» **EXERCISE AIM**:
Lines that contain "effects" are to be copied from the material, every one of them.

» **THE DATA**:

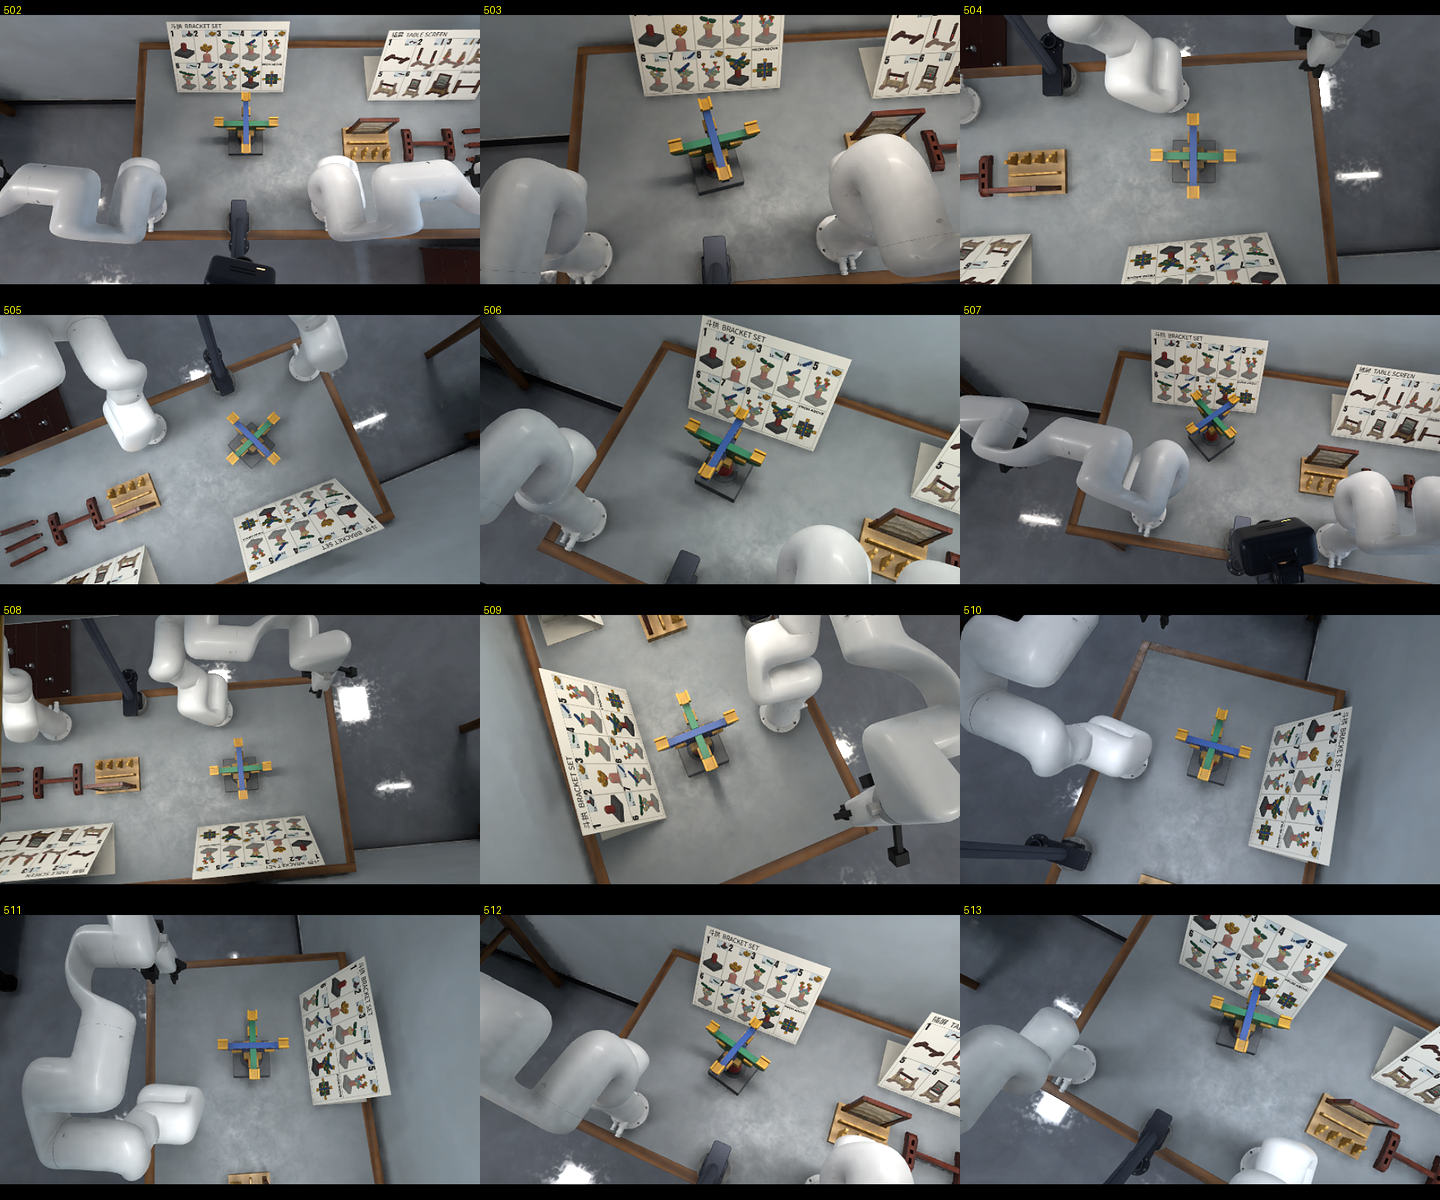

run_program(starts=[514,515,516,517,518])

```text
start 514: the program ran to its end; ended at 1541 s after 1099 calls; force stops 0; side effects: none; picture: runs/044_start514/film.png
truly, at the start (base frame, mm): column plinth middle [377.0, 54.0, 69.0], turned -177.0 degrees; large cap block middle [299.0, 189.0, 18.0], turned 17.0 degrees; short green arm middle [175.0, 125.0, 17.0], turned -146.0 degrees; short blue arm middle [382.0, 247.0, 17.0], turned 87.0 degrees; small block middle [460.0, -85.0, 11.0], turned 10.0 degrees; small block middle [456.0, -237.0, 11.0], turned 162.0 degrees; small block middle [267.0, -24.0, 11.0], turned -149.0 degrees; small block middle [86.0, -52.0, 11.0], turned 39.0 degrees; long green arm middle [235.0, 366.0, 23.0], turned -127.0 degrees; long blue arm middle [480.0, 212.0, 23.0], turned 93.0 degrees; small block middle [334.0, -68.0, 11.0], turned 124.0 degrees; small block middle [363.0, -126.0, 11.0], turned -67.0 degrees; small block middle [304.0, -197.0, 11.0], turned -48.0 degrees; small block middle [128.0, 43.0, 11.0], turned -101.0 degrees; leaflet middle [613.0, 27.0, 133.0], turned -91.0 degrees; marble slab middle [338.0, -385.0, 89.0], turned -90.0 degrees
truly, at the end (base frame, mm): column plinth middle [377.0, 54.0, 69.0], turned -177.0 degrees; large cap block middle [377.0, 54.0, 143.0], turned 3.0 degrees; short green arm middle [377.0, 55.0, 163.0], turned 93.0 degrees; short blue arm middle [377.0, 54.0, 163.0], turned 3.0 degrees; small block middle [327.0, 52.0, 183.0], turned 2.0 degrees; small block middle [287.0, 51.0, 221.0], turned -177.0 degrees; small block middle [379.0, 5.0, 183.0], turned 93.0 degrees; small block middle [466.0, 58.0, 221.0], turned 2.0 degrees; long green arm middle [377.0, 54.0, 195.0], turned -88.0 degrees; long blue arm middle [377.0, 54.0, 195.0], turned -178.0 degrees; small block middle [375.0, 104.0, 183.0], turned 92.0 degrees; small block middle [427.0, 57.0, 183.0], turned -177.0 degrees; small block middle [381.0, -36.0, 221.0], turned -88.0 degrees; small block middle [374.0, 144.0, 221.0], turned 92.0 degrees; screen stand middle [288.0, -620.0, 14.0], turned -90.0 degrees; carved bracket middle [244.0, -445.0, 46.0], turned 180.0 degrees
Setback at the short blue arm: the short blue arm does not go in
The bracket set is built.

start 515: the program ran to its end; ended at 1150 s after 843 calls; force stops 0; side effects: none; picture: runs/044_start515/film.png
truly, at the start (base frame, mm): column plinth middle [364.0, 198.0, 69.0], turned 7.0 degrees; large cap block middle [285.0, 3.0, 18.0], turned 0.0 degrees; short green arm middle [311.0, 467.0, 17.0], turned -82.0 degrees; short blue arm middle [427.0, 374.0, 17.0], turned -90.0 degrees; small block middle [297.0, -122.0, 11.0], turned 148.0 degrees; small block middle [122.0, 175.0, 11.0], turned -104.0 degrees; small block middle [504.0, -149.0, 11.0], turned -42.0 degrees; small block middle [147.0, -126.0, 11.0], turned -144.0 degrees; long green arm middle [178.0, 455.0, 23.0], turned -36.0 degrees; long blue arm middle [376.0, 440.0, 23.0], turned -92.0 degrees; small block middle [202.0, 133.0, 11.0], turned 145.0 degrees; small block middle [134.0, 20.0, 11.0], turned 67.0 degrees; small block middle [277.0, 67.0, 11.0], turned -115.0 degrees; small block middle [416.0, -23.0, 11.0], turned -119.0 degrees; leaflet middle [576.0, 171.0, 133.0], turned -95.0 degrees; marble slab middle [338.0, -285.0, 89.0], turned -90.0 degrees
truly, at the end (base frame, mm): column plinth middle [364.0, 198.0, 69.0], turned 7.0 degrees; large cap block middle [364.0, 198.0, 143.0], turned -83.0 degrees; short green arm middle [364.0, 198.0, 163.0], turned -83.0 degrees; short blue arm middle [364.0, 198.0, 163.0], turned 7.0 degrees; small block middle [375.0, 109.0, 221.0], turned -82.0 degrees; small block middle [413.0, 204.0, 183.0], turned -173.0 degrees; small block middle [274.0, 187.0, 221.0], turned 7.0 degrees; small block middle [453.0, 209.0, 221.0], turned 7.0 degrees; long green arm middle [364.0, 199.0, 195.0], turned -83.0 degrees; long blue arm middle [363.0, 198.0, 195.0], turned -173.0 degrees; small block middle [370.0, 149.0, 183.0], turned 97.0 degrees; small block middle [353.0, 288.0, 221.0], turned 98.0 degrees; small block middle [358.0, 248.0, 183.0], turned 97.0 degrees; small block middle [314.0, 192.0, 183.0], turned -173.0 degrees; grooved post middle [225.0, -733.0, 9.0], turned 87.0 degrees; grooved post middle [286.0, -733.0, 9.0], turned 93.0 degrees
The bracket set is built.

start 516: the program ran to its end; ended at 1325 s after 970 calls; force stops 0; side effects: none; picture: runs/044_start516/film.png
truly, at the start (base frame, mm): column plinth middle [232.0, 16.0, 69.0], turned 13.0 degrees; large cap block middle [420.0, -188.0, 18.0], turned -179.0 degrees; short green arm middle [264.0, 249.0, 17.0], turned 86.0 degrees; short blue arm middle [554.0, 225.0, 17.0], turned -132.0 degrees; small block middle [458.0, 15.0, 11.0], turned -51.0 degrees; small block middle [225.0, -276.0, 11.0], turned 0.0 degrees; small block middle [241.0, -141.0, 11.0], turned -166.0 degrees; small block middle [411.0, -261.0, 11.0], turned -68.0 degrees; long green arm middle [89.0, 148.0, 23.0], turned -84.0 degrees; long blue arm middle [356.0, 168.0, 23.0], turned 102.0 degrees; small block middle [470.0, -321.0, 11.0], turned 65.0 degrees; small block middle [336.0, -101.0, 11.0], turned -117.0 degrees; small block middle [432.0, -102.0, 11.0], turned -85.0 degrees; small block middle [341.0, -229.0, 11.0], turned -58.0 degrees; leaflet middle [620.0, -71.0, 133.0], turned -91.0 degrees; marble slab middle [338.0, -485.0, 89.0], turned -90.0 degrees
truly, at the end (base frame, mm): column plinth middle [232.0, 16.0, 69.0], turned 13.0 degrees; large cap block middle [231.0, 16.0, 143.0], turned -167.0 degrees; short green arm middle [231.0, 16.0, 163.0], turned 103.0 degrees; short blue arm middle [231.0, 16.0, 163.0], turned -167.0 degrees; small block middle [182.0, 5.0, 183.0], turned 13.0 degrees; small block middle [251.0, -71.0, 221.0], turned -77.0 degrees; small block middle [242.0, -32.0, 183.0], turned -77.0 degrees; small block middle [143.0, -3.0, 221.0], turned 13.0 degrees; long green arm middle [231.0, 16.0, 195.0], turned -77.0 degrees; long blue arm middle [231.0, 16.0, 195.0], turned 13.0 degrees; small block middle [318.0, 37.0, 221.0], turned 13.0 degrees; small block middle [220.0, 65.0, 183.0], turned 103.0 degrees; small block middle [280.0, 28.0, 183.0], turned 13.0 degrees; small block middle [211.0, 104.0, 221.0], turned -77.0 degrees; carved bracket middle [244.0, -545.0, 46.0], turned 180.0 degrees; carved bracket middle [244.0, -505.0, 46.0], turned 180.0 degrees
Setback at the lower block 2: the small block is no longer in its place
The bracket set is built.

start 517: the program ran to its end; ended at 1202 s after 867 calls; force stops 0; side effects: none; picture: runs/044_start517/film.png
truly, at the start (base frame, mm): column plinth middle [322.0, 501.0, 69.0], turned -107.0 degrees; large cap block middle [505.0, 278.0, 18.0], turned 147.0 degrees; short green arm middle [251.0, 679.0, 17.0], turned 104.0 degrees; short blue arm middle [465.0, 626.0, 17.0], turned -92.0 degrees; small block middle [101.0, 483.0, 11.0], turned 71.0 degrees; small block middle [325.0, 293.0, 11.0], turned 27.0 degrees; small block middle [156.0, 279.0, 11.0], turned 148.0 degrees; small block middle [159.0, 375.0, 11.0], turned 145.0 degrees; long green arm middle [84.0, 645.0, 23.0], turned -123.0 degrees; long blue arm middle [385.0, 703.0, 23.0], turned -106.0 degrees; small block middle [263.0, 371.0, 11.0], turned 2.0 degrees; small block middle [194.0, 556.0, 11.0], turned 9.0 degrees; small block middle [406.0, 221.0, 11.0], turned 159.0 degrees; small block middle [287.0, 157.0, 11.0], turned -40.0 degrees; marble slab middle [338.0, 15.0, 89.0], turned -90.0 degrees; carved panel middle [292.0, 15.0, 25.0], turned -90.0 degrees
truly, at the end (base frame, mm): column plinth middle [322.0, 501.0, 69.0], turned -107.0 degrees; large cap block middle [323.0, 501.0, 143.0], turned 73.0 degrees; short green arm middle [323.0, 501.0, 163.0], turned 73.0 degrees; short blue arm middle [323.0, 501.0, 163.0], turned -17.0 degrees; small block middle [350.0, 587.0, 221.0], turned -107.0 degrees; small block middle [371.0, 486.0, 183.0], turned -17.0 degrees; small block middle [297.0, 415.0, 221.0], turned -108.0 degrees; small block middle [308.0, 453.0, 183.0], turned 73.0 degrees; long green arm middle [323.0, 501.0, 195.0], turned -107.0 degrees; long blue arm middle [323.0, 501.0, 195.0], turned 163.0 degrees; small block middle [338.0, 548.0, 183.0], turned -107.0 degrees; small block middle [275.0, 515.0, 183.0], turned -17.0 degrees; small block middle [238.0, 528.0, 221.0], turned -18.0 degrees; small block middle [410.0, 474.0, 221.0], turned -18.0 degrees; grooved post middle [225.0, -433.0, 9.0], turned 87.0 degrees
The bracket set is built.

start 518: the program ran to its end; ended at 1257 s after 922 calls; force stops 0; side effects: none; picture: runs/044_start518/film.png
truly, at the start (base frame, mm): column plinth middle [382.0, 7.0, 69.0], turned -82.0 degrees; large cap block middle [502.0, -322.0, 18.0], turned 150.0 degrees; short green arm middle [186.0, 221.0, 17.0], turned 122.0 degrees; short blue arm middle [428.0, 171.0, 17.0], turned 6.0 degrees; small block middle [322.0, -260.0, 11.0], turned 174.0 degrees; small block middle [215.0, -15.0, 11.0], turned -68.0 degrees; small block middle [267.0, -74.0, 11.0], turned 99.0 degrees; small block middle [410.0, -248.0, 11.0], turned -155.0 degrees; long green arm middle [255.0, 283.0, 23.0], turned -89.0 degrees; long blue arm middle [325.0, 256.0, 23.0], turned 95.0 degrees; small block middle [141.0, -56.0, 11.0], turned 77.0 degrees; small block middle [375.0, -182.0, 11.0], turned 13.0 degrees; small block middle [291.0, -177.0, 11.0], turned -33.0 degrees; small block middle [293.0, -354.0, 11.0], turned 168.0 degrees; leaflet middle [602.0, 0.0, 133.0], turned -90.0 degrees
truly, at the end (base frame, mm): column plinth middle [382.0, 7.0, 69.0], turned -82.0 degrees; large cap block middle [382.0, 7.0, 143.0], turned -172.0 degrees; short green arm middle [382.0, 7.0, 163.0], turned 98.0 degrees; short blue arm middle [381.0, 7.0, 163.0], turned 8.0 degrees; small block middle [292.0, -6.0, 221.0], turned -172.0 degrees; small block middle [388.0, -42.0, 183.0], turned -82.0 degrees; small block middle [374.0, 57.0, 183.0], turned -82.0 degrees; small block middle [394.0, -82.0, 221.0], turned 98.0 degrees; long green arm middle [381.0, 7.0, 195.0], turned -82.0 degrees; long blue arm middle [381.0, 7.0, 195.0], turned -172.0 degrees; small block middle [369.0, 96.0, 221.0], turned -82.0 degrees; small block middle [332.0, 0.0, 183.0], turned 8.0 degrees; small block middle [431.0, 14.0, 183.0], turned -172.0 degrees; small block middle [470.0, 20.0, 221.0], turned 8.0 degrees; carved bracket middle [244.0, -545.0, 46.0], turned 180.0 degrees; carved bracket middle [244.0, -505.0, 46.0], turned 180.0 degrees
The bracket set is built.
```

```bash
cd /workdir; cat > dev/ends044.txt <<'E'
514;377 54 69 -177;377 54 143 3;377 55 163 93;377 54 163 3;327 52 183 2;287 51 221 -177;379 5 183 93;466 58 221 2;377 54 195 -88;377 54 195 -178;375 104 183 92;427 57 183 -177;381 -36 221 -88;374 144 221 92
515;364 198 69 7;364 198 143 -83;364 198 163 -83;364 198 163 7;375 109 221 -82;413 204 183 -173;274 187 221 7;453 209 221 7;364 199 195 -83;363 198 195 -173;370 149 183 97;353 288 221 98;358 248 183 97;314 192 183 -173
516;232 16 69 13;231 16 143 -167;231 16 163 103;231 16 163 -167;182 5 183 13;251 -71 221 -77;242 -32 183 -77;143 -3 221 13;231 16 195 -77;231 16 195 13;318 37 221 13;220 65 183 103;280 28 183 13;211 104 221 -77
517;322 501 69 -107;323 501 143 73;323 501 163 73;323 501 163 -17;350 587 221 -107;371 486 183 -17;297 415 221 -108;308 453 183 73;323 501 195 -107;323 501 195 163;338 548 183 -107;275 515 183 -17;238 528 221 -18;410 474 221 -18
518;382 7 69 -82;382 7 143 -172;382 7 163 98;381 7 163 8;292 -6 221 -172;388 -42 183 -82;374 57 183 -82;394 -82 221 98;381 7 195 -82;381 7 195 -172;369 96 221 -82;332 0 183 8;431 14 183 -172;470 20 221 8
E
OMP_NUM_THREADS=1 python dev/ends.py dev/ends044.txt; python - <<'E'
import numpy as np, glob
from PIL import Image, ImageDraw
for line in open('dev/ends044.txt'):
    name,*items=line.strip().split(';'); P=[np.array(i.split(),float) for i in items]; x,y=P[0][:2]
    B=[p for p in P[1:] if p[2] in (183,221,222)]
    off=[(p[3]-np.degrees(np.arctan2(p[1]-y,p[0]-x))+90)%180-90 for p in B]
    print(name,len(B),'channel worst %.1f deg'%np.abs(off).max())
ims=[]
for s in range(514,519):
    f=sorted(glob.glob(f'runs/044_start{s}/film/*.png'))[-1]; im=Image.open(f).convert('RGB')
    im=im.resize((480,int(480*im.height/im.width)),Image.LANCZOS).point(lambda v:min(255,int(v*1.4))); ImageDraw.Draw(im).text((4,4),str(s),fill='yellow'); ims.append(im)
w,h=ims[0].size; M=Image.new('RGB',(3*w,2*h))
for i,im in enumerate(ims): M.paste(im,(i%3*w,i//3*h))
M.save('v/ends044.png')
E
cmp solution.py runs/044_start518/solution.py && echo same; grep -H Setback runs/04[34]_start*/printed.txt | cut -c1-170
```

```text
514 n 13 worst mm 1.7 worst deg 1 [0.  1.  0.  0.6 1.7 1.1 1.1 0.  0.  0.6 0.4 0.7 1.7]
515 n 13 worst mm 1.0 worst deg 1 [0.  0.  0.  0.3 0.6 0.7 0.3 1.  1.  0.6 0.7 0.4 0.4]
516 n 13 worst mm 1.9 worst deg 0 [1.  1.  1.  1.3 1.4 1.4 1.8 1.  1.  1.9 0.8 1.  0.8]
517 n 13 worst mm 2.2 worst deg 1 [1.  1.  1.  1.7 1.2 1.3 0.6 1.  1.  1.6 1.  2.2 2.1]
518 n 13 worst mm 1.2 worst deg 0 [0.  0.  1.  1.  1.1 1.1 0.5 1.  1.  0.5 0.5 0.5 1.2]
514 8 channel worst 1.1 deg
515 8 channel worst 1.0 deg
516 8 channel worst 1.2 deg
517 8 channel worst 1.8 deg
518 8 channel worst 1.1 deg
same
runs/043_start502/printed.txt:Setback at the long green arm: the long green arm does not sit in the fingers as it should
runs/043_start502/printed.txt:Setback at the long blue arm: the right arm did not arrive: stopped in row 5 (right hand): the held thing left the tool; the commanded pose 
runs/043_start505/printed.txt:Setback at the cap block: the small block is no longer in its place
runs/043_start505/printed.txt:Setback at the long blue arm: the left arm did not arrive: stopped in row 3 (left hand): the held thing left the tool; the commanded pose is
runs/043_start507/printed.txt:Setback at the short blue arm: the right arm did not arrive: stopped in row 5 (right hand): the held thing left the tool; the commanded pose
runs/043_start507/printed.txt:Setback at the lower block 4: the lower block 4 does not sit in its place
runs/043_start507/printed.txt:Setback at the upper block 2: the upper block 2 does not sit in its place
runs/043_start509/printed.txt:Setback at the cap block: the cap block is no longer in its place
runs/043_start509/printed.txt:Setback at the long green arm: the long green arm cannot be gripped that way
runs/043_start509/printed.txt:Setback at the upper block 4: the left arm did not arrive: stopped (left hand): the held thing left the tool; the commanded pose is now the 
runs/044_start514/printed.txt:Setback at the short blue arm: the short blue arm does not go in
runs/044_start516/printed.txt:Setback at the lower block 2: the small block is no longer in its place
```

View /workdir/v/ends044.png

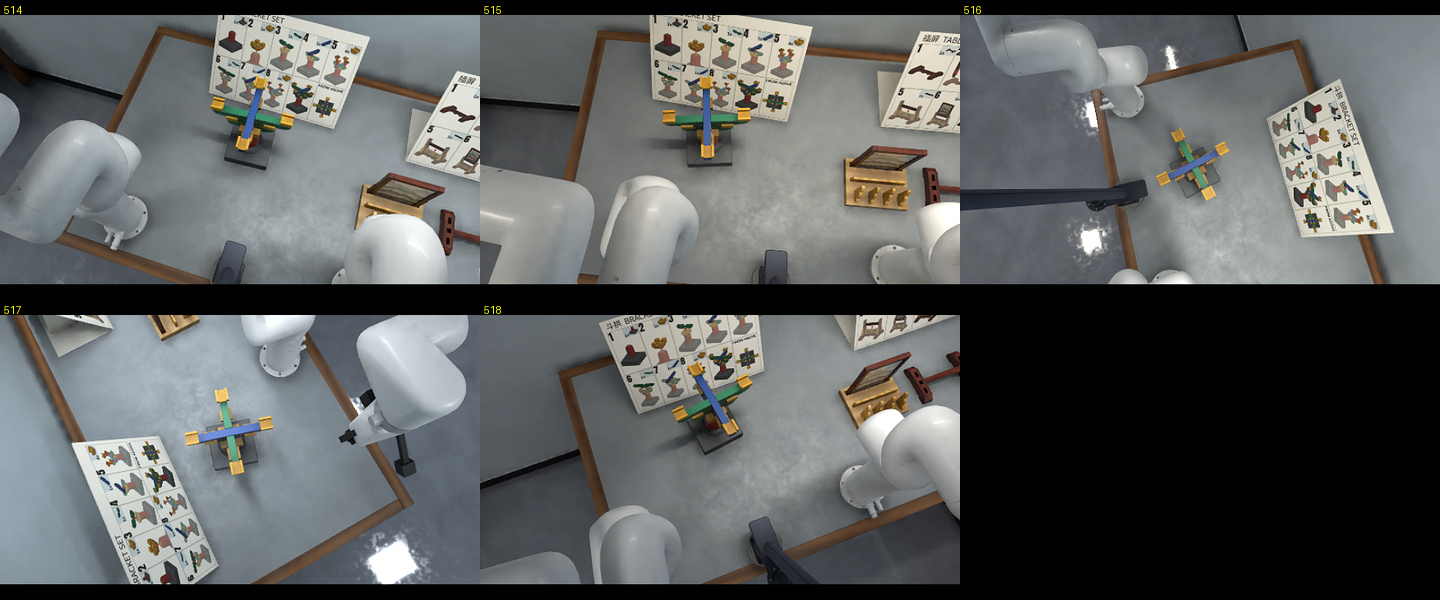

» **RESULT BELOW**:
start 514: the program ran to its end; ended at 1541 s after 1099 calls; force stops 0; side effects: none; picture: runs/044_start514/film.png
start 515: the program ran to its end; ended at 1150 s after 843 calls; force stops 0; side effects: none; picture: runs/044_start515/film.png
start 516: the program ran to its end; ended at 1325 s after 970 calls; force stops 0; side effects: none; picture: runs/044_start516/film.png
start 517: the program ran to its end; ended at 1202 s after 867 calls; force stops 0; side effects: none; picture: runs/044_start517/film.png
start 518: the program ran to its end; ended at 1257 s after 922 calls; force stops 0; side effects: none; picture: runs/044_start518/film.png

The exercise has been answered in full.